Светопреставление | страница 44



А тогда он выходил нас встречать на вокзал к ночному поезду - детей обычно отправляли одних - и вел через спящий, заросший садами город домой, где бабушка ставила на веранде чай с пряниками и свежесваренным вареньем. Наши матери уже не умели варить такого.

Летом в их доме было много мух - им на погибель с ламп свисали перекрученные клейкие ленты, а на подоконниках и столах стояли блюдца с угощением - поплывшими горками сахара в хлорофосных лужицах, где плавали без счета мохнатые трупы. Еще больше их вилось над курагой и вишней, сохшими на поломанных раскладушках на солнцепеке и досыхавшими на пыльном чердаке.

Через несколько лет после смерти деда бабка продала обветшавший глинобитный дом с большей частью библиотеки, раздала утварь соседкам и переехала жить к дочери в другой город, где и была похоронена еще несколько лет спустя.

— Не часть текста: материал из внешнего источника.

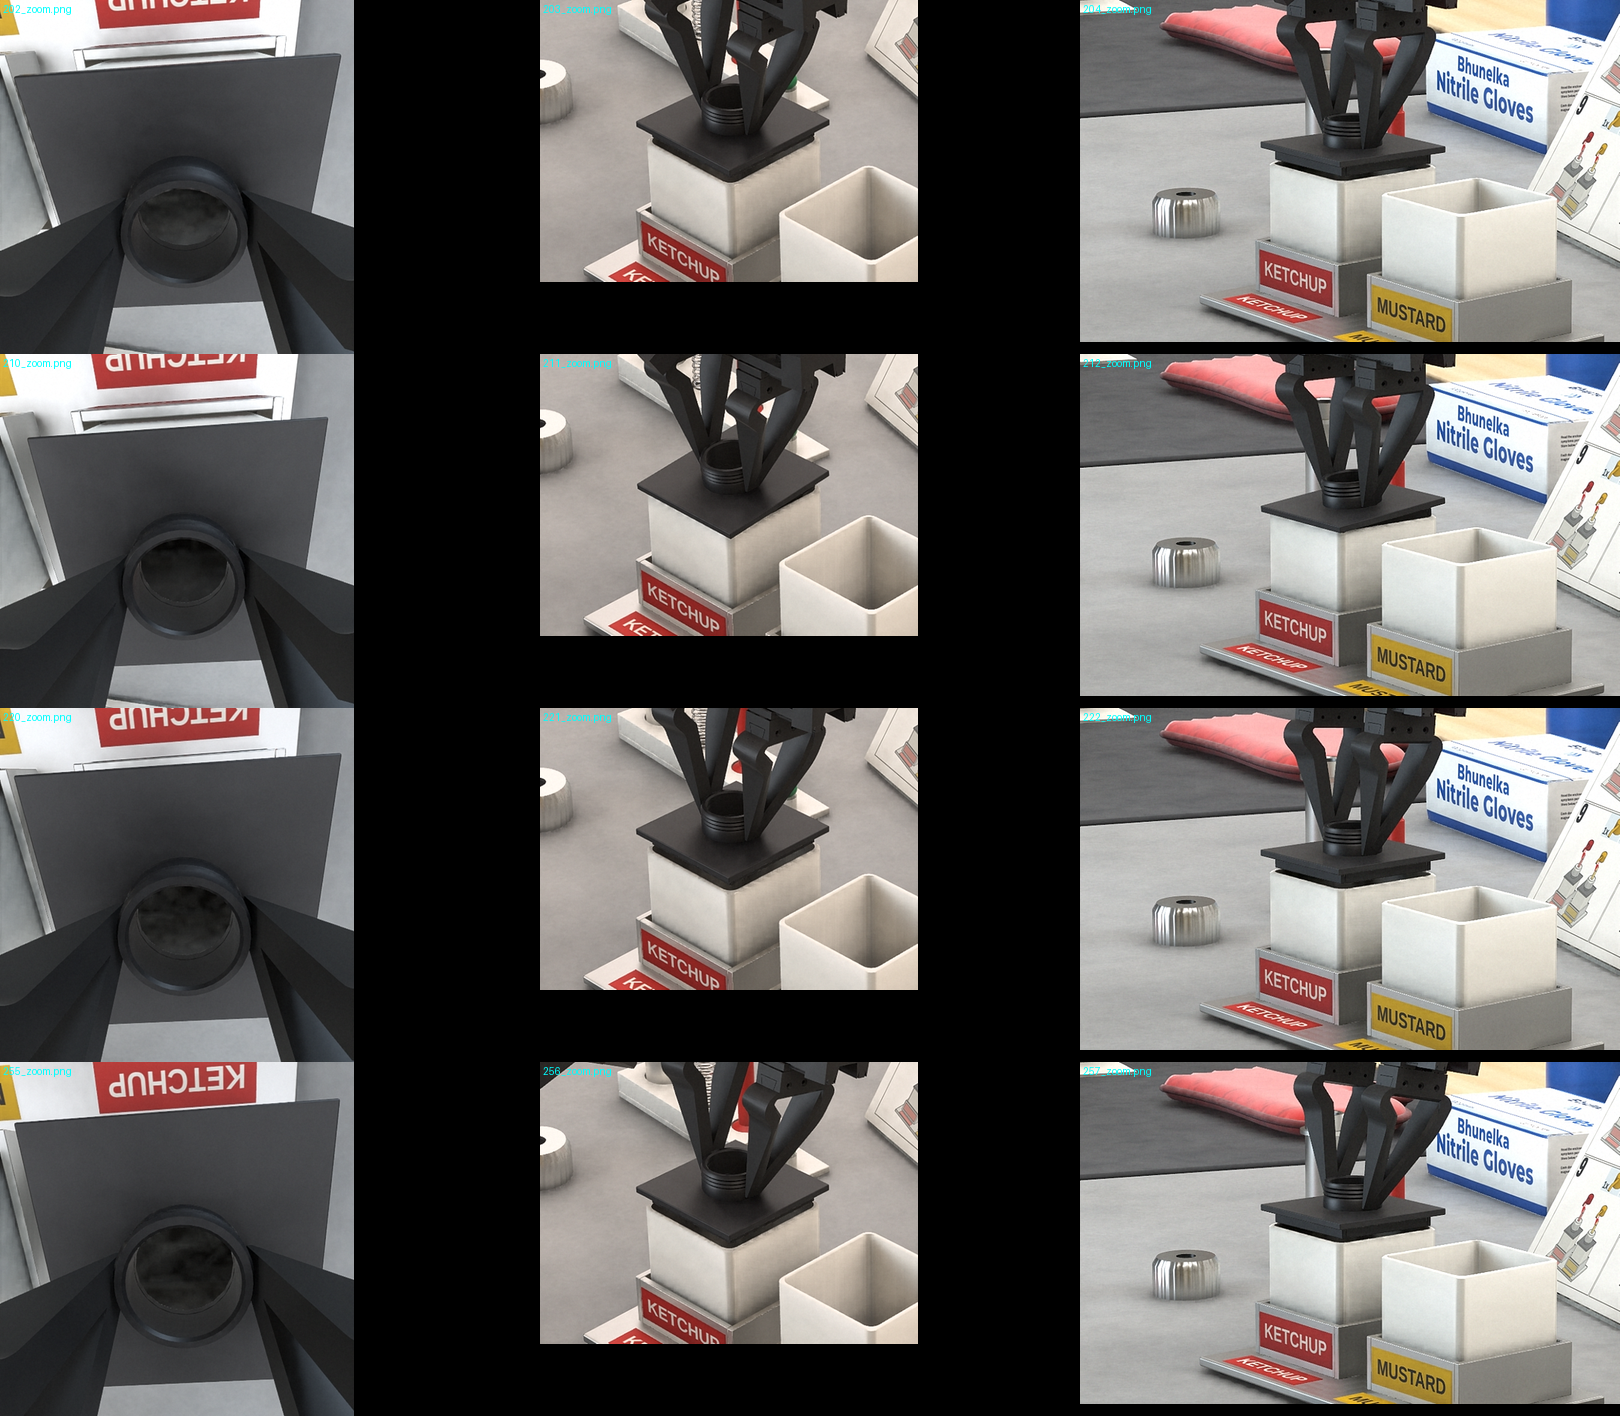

Однажды, проплывая с друзьями на байдарке по Северному Донцу, я имел намерение наведаться в места, где проходило детство. Но в последний момент отказался от него. Я был моложе тогда. А сейчас и мысли у меня такой нет разве что когда-нибудь еще с силами соберусь, чтобы разыскать дедову могилу. Но не для того, чтобы постоять на сбегающей вниз улочке, посыпанной перегорелой пустотелой жужелицей, глядя на выродившийся сад и на чей-то дом на месте ТОГО ДОМА. Я не самоубийца.

Прощай, вечное лето!

Приходящие из учительской

В советской периодической системе что-то произошло с мужским элементом - он растерял половину своих валентностей и сделался инертным. Правила всем Партия, которая вопреки грамматике была скорее среднего рода, как и ее Политбюро (где непонятно, кто чьим придатком служил). Советский Союз имел некоторые мужские признаки, но с некоторых пор предпочитал выглядеть Советской Родиной, ни Хрущев, ни Брежнев больше не идентифицировались с фигурой Отца. То же было с советской школой: представленный в ней мужской элемент сильно походил на выродившийся сорт картофеля - весь какой-то мелкий, неказистый и зачастую сильно закладывающий, с бонапартистскими замашками в поддатии. Женский же элемент был представлен гораздо более разнообразно - от стервоз и верноподданных ханжей, у которых рыльце всегда оказывалось в пушку (либо тупица, всегда пересдававшая зачеты в пединституте, либо из шлюх - райкомовских или немецких, но об этом чуть ниже), до прирожденных квочек или женщин, влюбленных в свой предмет, и эти последние могли быть по-человечески интересны. Их прошло перед нашими глазами за десять лет в несколько раз больше, чем насчитывалось в классе учащихся. Целый парад характеров и типов, но больше было людей случайных или никаких.